After further research, Hamlin concluded that the anonymous author of the Escorial Vocabulario, and, therefore, that of the previously unknown printed edition preserved in Princeton’s binding fragments, was none other than Alfonso Fernández de Palencia (1423–1492), the author of the very same Universal vocabulario of 1490 into which the mysterious Princeton leaves had been bound. As Hamlin notes, Palencia’s Universal vocabulario has many of the the same ‘authority’ quotations, highly similar definitions (especially for toponyms), and several of the terms have the same grammatical explanation and thus almost certainly are the works of the same author. This important discovery, too, will be explored in greater detail in Hamlin’s forthcoming article.
Fifteenth-century Spanish printing of any kind is difficult to come by in libraries outside of Spain. It is even more remarkable to have located traces of a previously unknown Spanish edition of that period. Moreover, it is a signal accomplishment to have been able to resurrect an unknown printing of a previously anonymous work of such importance, in vernacular Spanish, and then to augment our knowledge of that text with both a long-lost royal dedication and a convincing identification of its author, one of the most influential Spanish humanists of the fifteenth century. The fields of printing history and Spanish linguistic history have profited mightily from the collaboration that solved this bibliographical mystery.
More about Princeton’s Universal vocabulario of 1490 (EXI Oversize 2530.693q):
The book consists of vol. 1 only, covering letters A-N. Its gilt red-dyed goatskin binding is probably 18th-century Spanish.
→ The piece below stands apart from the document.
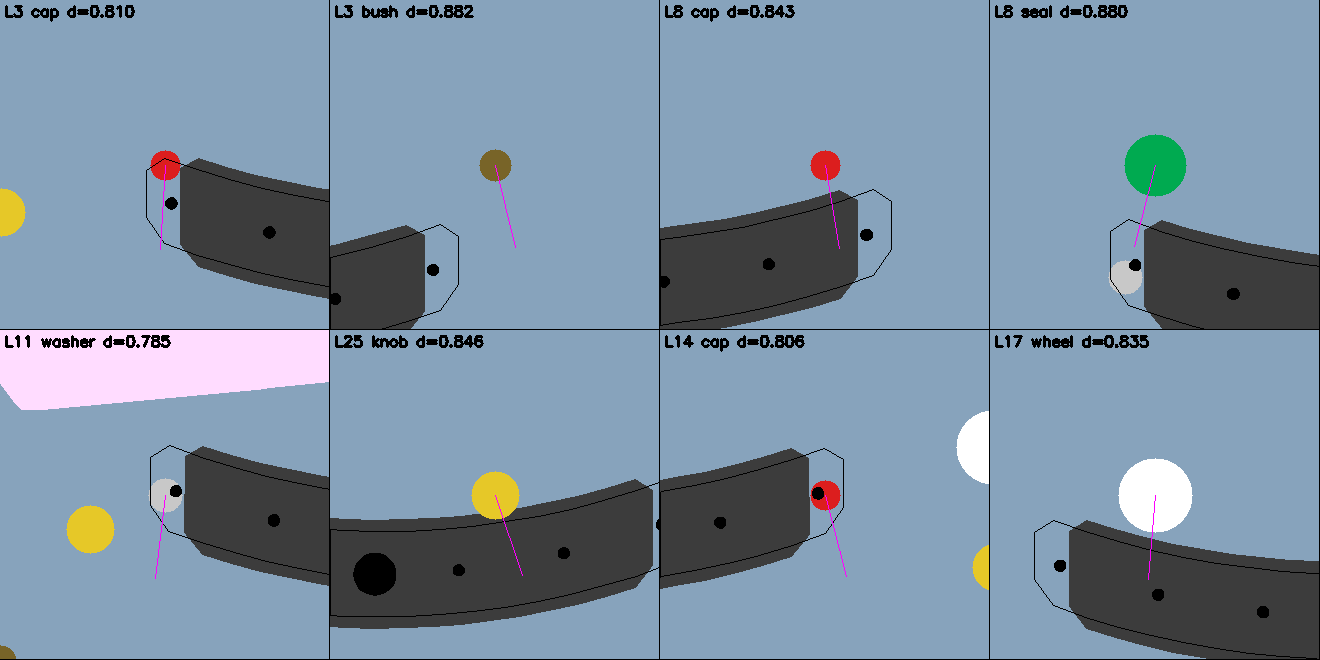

The earliest known owner was Richard Heber (1773–1833), the English bibliomaniac; this copy was offered in part 2 of the Heber sales, Sotheby’s (London), June 1834, as lot 4689. In 1873 it was purchased by the College of New Jersey (now Princeton University) along with an important collection of old books and Reformation pamphlets owned by Dr. Friedrich Adolf Trendelenburg (1802–1872), a noted philosopher and philologist at the University of Berlin and father of a famous surgeon. It is possible that Trendelenburg bought the Vocabulario at the Heber sale of 1834, but there may have been unknown owners between 1833 and 1873.
1 Frederick Vinton, the Librarian of the College of New Jersey (later Princeton University), inscribed the second fragment “This is a great curiosity. It is part of a Spanish Vocabulary entirely unknown to Bibliographers and must have been printed about the same time as this of Palentia in which the Latin precedes the Spanish.”
2 Gerald J. MacDonald, Diccionario español-latino del siglo XV: an edition of anonymous manuscript f.II.10 of the Real Biblioteca de San Lorenzo de El Escorial. Transcription, study, and index (New York: Hispanic Seminary of Medieval Studies, 2007).